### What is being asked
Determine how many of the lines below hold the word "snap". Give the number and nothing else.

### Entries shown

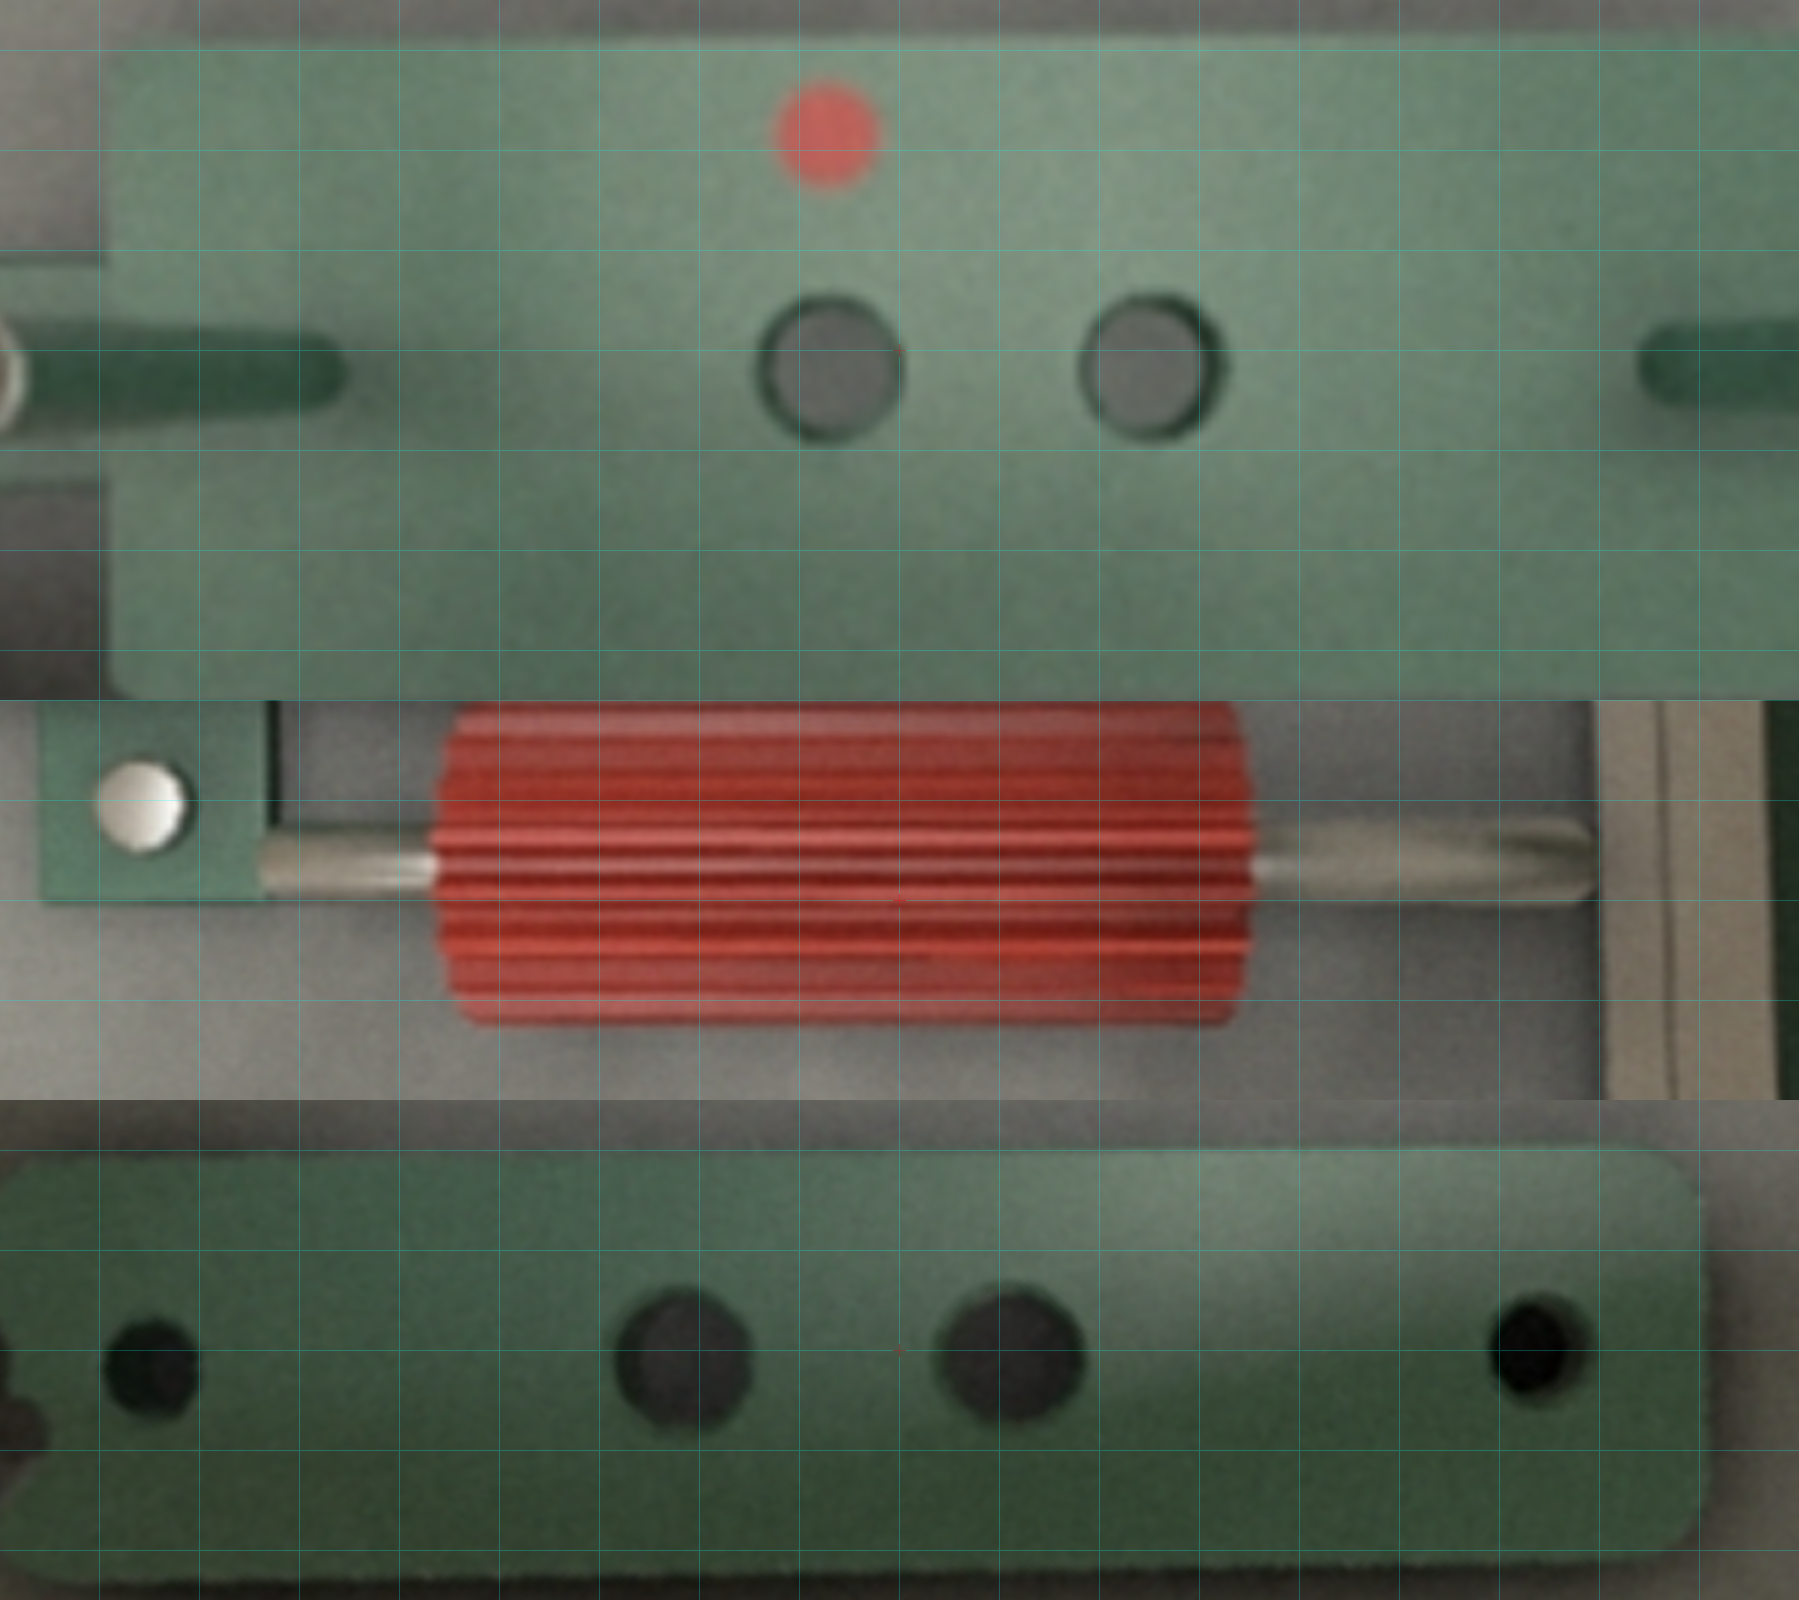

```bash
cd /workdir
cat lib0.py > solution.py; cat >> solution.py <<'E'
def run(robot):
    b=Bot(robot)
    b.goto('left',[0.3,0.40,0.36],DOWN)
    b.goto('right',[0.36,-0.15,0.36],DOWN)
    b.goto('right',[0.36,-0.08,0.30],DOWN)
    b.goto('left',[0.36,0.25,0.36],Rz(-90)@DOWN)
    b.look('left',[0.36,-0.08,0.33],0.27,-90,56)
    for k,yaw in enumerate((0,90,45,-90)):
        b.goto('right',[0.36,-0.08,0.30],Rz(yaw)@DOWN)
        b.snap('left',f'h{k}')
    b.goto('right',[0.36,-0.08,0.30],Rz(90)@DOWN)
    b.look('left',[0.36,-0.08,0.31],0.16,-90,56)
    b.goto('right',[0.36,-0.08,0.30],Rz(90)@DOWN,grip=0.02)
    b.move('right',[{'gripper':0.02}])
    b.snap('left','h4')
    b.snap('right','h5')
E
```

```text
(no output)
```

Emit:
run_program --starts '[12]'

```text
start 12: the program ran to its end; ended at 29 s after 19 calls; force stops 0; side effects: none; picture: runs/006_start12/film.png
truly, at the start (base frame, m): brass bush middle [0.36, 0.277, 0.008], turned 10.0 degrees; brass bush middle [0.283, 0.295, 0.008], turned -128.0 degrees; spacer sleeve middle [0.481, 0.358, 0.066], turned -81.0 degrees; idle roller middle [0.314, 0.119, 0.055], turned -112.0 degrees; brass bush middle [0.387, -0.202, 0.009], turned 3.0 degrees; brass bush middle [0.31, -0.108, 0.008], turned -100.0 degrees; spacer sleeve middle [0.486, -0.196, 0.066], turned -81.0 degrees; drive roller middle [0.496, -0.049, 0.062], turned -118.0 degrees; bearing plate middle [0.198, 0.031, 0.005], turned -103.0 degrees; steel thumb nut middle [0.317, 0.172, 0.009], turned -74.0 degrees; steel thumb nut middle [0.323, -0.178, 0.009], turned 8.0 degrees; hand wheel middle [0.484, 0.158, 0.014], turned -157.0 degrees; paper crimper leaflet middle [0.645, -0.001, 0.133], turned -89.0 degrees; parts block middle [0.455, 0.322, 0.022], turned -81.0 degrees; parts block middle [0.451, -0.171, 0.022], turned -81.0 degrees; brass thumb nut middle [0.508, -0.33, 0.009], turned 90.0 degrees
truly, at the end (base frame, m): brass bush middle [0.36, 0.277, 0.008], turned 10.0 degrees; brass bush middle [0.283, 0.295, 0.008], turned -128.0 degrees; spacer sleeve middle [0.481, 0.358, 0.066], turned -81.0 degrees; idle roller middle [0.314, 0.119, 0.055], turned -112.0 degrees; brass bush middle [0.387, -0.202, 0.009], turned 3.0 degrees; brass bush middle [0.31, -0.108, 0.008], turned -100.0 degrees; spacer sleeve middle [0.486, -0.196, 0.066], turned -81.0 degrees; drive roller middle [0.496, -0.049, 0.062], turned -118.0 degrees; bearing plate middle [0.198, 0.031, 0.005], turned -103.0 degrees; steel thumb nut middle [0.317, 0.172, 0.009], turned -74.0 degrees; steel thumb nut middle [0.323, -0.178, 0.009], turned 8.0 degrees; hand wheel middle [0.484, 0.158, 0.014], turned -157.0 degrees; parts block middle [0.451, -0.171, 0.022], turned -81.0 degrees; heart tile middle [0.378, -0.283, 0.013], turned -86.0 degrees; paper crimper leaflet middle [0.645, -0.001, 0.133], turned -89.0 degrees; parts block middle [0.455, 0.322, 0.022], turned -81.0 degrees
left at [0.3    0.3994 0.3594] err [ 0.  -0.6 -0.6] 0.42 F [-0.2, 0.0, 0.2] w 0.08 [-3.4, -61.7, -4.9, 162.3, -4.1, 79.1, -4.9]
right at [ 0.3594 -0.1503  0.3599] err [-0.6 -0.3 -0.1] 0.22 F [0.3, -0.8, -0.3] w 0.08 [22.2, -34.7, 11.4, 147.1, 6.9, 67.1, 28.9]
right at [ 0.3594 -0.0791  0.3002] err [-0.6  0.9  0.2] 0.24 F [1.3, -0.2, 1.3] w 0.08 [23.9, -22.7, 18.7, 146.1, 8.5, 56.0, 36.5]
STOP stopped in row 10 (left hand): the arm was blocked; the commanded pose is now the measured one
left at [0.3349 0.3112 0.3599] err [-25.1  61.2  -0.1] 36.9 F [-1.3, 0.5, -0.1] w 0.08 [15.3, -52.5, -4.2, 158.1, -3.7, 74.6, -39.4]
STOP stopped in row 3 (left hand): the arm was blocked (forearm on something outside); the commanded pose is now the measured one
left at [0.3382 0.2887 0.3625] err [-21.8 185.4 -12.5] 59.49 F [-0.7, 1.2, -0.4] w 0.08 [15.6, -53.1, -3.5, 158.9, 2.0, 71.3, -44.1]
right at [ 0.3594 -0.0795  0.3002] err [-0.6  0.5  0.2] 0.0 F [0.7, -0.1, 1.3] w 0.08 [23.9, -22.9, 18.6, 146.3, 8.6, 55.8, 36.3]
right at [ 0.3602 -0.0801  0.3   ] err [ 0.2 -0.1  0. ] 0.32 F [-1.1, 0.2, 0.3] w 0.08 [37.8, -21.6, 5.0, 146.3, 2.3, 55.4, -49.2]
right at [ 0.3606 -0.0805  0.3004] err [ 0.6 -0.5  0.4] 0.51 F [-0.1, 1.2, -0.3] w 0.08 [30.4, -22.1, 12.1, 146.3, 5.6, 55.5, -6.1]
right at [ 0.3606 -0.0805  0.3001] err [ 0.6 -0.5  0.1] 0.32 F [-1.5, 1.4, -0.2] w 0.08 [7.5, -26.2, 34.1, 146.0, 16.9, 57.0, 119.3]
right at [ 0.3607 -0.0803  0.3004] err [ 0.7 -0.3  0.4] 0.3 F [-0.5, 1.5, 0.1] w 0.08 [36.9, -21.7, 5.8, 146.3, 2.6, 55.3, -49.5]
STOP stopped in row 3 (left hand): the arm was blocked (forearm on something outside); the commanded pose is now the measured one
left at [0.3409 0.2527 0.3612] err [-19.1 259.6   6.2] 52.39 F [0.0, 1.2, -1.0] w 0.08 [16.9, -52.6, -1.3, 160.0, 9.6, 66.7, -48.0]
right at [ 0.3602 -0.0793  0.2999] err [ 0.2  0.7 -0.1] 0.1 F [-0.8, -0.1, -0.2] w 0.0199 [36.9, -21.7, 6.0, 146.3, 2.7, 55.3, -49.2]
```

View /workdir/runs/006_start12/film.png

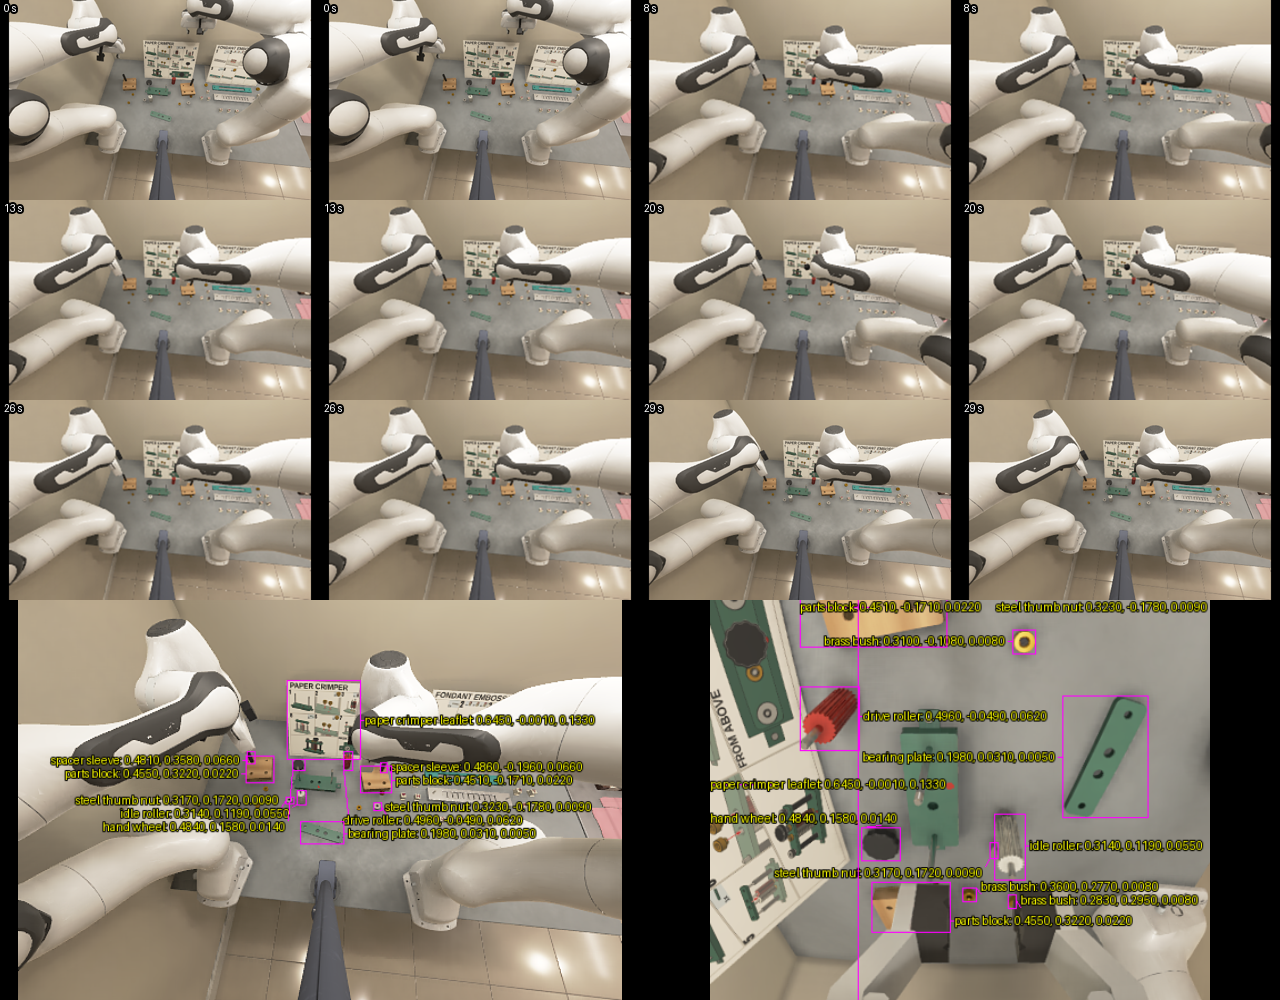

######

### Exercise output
3